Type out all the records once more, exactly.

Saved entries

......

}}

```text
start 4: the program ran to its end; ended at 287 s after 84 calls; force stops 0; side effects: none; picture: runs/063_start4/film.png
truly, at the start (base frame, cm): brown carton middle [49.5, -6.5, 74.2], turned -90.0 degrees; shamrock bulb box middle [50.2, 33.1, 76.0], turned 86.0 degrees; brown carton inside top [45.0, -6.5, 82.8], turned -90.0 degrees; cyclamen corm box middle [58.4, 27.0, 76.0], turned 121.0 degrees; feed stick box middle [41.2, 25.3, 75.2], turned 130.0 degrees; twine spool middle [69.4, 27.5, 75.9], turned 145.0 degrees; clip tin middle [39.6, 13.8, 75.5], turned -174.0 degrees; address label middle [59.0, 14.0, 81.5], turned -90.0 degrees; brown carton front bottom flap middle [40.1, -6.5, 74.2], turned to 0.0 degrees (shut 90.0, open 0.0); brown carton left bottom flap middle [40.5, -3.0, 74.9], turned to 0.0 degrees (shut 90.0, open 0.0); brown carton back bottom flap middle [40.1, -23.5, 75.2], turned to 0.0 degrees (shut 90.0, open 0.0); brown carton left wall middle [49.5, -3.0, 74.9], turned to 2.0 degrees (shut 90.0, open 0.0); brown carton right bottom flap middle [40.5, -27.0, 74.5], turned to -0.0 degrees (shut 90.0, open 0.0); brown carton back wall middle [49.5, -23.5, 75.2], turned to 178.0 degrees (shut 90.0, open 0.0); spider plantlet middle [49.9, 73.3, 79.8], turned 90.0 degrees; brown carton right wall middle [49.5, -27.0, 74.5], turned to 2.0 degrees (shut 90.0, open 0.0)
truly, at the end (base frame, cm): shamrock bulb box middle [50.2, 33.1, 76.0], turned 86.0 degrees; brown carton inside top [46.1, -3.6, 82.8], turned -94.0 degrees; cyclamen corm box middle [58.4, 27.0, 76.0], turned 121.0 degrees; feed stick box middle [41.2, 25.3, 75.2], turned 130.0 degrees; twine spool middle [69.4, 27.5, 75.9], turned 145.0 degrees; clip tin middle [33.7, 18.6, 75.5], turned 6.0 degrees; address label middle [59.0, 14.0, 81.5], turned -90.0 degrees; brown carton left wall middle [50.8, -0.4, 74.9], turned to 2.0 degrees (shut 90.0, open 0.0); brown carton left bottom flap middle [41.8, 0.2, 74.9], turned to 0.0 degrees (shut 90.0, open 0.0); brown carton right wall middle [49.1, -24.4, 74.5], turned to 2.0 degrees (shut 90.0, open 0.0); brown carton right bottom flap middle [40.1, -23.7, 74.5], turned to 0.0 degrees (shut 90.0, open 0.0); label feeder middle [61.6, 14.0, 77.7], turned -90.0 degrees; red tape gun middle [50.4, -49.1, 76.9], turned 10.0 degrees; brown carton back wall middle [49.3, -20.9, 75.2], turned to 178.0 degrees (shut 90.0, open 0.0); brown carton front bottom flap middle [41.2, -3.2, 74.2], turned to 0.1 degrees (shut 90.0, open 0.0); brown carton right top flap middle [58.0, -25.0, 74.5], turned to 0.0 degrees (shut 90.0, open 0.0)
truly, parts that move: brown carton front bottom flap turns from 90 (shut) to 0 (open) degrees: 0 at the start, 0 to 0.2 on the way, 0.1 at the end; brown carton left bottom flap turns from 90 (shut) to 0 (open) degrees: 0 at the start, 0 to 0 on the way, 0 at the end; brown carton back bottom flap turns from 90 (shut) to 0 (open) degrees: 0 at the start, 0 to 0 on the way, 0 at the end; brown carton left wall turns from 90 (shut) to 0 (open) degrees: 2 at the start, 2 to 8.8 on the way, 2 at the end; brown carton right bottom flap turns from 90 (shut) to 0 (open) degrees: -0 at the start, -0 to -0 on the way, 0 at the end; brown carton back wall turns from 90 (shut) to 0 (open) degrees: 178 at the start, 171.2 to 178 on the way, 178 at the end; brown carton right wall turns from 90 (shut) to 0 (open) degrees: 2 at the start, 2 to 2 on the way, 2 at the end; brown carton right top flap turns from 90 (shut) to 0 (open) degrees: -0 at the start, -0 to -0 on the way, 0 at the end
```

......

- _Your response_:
}}

```text
start 4: the program ran to its end; ended at 287 s after 84 calls; force stops 0; side effects: none; picture: runs/063_start4/film.png
truly, at the start (base frame, cm): brown carton middle [49.5, -6.5, 74.2], turned -90.0 degrees; shamrock bulb box middle [50.2, 33.1, 76.0], turned 86.0 degrees; brown carton inside top [45.0, -6.5, 82.8], turned -90.0 degrees; cyclamen corm box middle [58.4, 27.0, 76.0], turned 121.0 degrees; feed stick box middle [41.2, 25.3, 75.2], turned 130.0 degrees; twine spool middle [69.4, 27.5, 75.9], turned 145.0 degrees; clip tin middle [39.6, 13.8, 75.5], turned -174.0 degrees; address label middle [59.0, 14.0, 81.5], turned -90.0 degrees; brown carton front bottom flap middle [40.1, -6.5, 74.2], turned to 0.0 degrees (shut 90.0, open 0.0); brown carton left bottom flap middle [40.5, -3.0, 74.9], turned to 0.0 degrees (shut 90.0, open 0.0); brown carton back bottom flap middle [40.1, -23.5, 75.2], turned to 0.0 degrees (shut 90.0, open 0.0); brown carton left wall middle [49.5, -3.0, 74.9], turned to 2.0 degrees (shut 90.0, open 0.0); brown carton right bottom flap middle [40.5, -27.0, 74.5], turned to -0.0 degrees (shut 90.0, open 0.0); brown carton back wall middle [49.5, -23.5, 75.2], turned to 178.0 degrees (shut 90.0, open 0.0); spider plantlet middle [49.9, 73.3, 79.8], turned 90.0 degrees; brown carton right wall middle [49.5, -27.0, 74.5], turned to 2.0 degrees (shut 90.0, open 0.0)
truly, at the end (base frame, cm): shamrock bulb box middle [50.2, 33.1, 76.0], turned 86.0 degrees; brown carton inside top [46.1, -3.6, 82.8], turned -94.0 degrees; cyclamen corm box middle [58.4, 27.0, 76.0], turned 121.0 degrees; feed stick box middle [41.2, 25.3, 75.2], turned 130.0 degrees; twine spool middle [69.4, 27.5, 75.9], turned 145.0 degrees; clip tin middle [33.7, 18.6, 75.5], turned 6.0 degrees; address label middle [59.0, 14.0, 81.5], turned -90.0 degrees; brown carton left wall middle [50.8, -0.4, 74.9], turned to 2.0 degrees (shut 90.0, open 0.0); brown carton left bottom flap middle [41.8, 0.2, 74.9], turned to 0.0 degrees (shut 90.0, open 0.0); brown carton right wall middle [49.1, -24.4, 74.5], turned to 2.0 degrees (shut 90.0, open 0.0); brown carton right bottom flap middle [40.1, -23.7, 74.5], turned to 0.0 degrees (shut 90.0, open 0.0); label feeder middle [61.6, 14.0, 77.7], turned -90.0 degrees; red tape gun middle [50.4, -49.1, 76.9], turned 10.0 degrees; brown carton back wall middle [49.3, -20.9, 75.2], turned to 178.0 degrees (shut 90.0, open 0.0); brown carton front bottom flap middle [41.2, -3.2, 74.2], turned to 0.1 degrees (shut 90.0, open 0.0); brown carton right top flap middle [58.0, -25.0, 74.5], turned to 0.0 degrees (shut 90.0, open 0.0)
truly, parts that move: brown carton front bottom flap turns from 90 (shut) to 0 (open) degrees: 0 at the start, 0 to 0.2 on the way, 0.1 at the end; brown carton left bottom flap turns from 90 (shut) to 0 (open) degrees: 0 at the start, 0 to 0 on the way, 0 at the end; brown carton back bottom flap turns from 90 (shut) to 0 (open) degrees: 0 at the start, 0 to 0 on the way, 0 at the end; brown carton left wall turns from 90 (shut) to 0 (open) degrees: 2 at the start, 2 to 8.8 on the way, 2 at the end; brown carton right bottom flap turns from 90 (shut) to 0 (open) degrees: -0 at the start, -0 to -0 on the way, 0 at the end; brown carton back wall turns from 90 (shut) to 0 (open) degrees: 178 at the start, 171.2 to 178 on the way, 178 at the end; brown carton right wall turns from 90 (shut) to 0 (open) degrees: 2 at the start, 2 to 2 on the way, 2 at the end; brown carton right top flap turns from 90 (shut) to 0 (open) degrees: -0 at the start, -0 to -0 on the way, 0 at the end
```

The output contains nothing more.